Après des premiers débats parfois chahutés, l'Assemblée nationale va se plonger mardi dans les milliers d'amendements des oppositions au projet de réforme des retraites, lors d'une deuxième journée qui s'annonce encore agitée.
La séance des questions au gouvernement à 15h devrait donner lieu à de nouvelles passes d'armes.
Parallèlement au travail de l'Assemblée, les partenaires sociaux démarrent mardi matin la «conférence de financement» chargée de trouver des solutions pour ramener à l'équilibre le système de retraite d'ici à 2027.
Après les questions au gouvernement, les députés se lanceront dans l'examen des premiers amendements d'un texte que les «marcheurs» présentent comme une «refondation sociale» pour un système de retraites par points «universel» et «juste», mais que l'opposition rejette en bloc, avec une avalanche d'amendements des Insoumis et des communistes.
En creux, la question se pose déjà de l'utilisation du «49-3», cette arme de la Constitution qui permet au gouvernement d'abréger les débats et de faire adopter un projet de loi sans vote.
Car la majorité table toujours sur une adoption en première lecture avant les municipales du 15 et 22 mars, et sur un feu vert définitif «d'ici l'été».
Or, sans 49-3, ce calendrier semble "intenable" compte tenu des quelque 41.000 amendements au programme.
«Le président (de l'Assemblée Richard) Ferrand a calculé que ca ferait 365 jours à raison de dix heures par jour. Ce n'est pas très réaliste, même si nous enjambions ou mordions sur la trêve des municipales, nous n'y arriverions pas», a souri lundi soir Gilles Le Gendre, le chef de file des députés LREM.

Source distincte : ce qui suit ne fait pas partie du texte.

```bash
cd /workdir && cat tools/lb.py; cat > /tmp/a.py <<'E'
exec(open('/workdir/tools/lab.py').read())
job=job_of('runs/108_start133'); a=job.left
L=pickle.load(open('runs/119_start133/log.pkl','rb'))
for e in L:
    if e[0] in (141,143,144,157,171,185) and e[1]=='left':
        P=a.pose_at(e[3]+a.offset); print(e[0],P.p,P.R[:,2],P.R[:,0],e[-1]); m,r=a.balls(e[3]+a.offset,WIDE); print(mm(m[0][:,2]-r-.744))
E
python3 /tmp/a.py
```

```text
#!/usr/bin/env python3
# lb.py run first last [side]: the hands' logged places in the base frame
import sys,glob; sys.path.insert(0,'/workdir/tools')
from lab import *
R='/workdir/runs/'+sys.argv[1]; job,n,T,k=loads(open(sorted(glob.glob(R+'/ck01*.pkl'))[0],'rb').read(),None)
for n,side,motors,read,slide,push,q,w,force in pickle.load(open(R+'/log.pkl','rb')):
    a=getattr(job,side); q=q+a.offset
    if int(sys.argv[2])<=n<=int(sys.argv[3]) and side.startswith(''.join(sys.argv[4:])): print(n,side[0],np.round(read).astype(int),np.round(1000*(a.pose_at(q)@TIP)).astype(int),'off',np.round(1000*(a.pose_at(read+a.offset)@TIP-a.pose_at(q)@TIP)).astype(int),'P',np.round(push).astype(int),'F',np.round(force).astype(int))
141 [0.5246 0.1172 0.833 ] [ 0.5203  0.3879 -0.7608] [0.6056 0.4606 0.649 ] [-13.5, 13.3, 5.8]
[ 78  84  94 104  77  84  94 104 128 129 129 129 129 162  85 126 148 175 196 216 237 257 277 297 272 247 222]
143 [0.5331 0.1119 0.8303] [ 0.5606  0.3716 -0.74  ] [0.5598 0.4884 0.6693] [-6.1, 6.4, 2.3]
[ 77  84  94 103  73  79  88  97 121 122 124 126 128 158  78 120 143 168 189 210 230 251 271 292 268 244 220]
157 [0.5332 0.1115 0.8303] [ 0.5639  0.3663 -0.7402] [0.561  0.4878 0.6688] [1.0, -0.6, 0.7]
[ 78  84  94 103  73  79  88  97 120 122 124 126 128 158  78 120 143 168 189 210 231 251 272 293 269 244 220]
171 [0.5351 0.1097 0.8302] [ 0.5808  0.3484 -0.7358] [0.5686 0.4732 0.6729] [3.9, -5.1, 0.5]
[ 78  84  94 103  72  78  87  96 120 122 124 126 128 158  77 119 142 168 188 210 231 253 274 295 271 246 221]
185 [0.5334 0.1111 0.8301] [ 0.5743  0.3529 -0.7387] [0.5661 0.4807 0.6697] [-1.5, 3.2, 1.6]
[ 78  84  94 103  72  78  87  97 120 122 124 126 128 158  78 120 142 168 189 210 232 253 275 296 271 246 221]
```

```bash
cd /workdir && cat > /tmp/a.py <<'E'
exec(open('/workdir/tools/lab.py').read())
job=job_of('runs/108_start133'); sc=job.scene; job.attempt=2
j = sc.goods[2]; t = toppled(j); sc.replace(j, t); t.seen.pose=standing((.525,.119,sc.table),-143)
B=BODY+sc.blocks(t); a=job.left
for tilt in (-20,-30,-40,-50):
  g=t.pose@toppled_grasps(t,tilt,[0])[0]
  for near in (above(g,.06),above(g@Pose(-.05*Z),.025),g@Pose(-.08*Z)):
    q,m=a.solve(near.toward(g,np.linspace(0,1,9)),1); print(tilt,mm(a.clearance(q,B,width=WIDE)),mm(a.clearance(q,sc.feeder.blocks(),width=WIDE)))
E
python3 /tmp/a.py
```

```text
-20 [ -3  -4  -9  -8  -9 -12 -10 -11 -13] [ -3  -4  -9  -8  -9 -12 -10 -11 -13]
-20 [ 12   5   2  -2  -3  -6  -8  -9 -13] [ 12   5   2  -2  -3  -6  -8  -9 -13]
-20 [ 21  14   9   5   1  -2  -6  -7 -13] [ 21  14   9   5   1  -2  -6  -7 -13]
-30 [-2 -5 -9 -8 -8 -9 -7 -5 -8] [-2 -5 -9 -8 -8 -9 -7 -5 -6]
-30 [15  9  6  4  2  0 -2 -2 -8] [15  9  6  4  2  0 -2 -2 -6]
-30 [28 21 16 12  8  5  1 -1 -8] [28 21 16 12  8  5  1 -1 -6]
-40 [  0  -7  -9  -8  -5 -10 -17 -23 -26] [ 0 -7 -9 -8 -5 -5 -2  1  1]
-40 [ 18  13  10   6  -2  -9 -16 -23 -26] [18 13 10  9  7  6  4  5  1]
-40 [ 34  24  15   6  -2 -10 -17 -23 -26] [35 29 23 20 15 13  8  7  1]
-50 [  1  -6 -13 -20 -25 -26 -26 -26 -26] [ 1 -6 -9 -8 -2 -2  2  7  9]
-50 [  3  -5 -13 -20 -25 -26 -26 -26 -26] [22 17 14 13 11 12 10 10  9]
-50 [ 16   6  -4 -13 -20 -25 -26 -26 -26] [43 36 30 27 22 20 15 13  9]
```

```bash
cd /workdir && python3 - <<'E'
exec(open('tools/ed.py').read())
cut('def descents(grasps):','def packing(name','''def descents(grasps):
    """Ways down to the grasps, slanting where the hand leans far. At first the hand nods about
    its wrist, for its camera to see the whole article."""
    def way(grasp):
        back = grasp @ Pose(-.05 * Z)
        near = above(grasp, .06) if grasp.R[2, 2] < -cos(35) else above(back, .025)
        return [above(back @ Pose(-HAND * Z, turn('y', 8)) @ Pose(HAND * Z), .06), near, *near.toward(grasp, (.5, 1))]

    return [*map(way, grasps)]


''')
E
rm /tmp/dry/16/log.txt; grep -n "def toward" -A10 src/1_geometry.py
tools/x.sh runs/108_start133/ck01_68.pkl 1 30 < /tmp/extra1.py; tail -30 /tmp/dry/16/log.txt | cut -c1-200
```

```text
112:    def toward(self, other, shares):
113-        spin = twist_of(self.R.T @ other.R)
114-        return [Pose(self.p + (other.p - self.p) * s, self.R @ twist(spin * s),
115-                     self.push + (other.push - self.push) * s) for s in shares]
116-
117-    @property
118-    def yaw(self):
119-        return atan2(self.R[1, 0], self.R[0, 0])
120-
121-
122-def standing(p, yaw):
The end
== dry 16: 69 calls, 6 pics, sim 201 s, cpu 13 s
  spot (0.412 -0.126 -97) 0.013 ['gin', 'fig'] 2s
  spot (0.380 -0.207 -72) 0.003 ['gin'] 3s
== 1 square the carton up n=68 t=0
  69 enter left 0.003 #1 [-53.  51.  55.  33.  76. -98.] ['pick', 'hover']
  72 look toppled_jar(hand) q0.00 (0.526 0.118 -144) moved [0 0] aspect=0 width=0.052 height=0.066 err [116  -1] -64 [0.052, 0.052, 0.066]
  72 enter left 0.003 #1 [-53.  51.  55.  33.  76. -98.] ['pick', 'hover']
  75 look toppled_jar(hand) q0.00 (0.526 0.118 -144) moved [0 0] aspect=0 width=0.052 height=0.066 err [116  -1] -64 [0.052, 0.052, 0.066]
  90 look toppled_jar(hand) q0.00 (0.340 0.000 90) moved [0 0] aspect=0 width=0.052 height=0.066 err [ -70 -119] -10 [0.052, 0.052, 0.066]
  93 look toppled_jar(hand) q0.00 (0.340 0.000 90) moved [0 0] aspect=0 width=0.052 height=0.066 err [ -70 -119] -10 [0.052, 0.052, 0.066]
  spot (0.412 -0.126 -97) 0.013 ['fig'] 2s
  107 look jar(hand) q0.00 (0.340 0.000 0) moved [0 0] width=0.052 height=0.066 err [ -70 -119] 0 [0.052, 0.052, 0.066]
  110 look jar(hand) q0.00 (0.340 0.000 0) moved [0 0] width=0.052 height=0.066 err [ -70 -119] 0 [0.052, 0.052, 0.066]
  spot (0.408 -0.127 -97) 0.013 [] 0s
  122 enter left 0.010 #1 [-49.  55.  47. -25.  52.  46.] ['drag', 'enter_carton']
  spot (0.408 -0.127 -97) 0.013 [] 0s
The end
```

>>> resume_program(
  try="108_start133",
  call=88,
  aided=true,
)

Mais «il se peut aussi que nos oppositions fassent preuve d'un esprit de responsabilité», glisse-t-il, en assurant que la «volonté unanime du gouvernement et de la majorité reste d'éviter» un 49-3.
Même si certains marcheurs n'excluent plus cette hypothèse «si le débat est impossible».
«Iceberg»
La majorité accuse les députés insoumis et communistes de «refuser le débat» et de se «tranformer en robots d'une organisation tayloriste d'obstruction», selon la formule du secrétaire d'Etat aux retraites Laurent Pietraszewski lundi.
En face, selon le chef de file des Insoumis Jean-Luc Mélenchon, cette réforme est «la plus terrible régression sociale de toute la Ve République».
«M. Hollande ne s'est jamais remis de la loi El Khomri, M. Macron ne se remettra jamais de sa tentative de destruction du droit à la retraite, il ne s'en remettra jamais», lance-t-il.
Droite comme gauche dénoncent un «mépris» du Parlement et un projet «nébuleux» et «à trous», avec notamment la trentaine d'ordonnances programmées.
Les trois groupes de gauche - PS, PCF et LFI - tablent en plus des amendements (près de 37.000 à eux trois) sur une motion de censure à une date qui reste à déterminer.
Ils ont aussi tenté en vain lundi une «motion référendaire», qui sert à demander au président de la République un référendum. Initiée par les communistes, elle a été rejetée par 160 voix contre 70. Autant de «manoeuvres dilatoires» pour le gouvernement.
A droite, le groupe LR entend incarner «une troisième voie» et n'a de cesse de dénoncer «l'absence totale de visibilité sur le financement».
Le texte est un «iceberg où l'essentiel est immergé sous la surface de la mer», selon l'ancien ministre du Budget et président de la commission des Finances Eric Woerth, qui a écrit au Premier ministre pour obtenir «documents et données factuels» sur le financement de la réforme.
Dans la majorité malgré quelques interrogations en interne, on veut faire aboutir cette réforme «de progrès social», «contre vents d'obstruction et marées d'amendements».
Selon le patron des députés MoDem Patrick Mignola c'est «une réforme socialement de gauche et économiquement de droite, une vraie réforme du 'en même temps'» macronien et «un nouveau contrat social pour les Français».
Ministres et élus LREM citent aussi volontiers l'ancien Premier ministre Michel Rocard et son livre blanc sur les retraites (1991), une «référence» selon la députée de Gironde Catherine Fabre.
Le titulaire du perchoir Richard Ferrand a prévu de présider une bonne part des séances pour tenir les débats. Il a commencé à donner de la voix lundi, même si les discussions sont restées globalement courtoises.
«Arrêtez de crier vous, vous êtes pénible», a-t-il dit à un député un peu agité, ou encore, à l'ensemble de l'hémicycle : «ne commencez pas, vous aurez des heures, des jours et des nuits pour vous ébrouer dans la démocratie».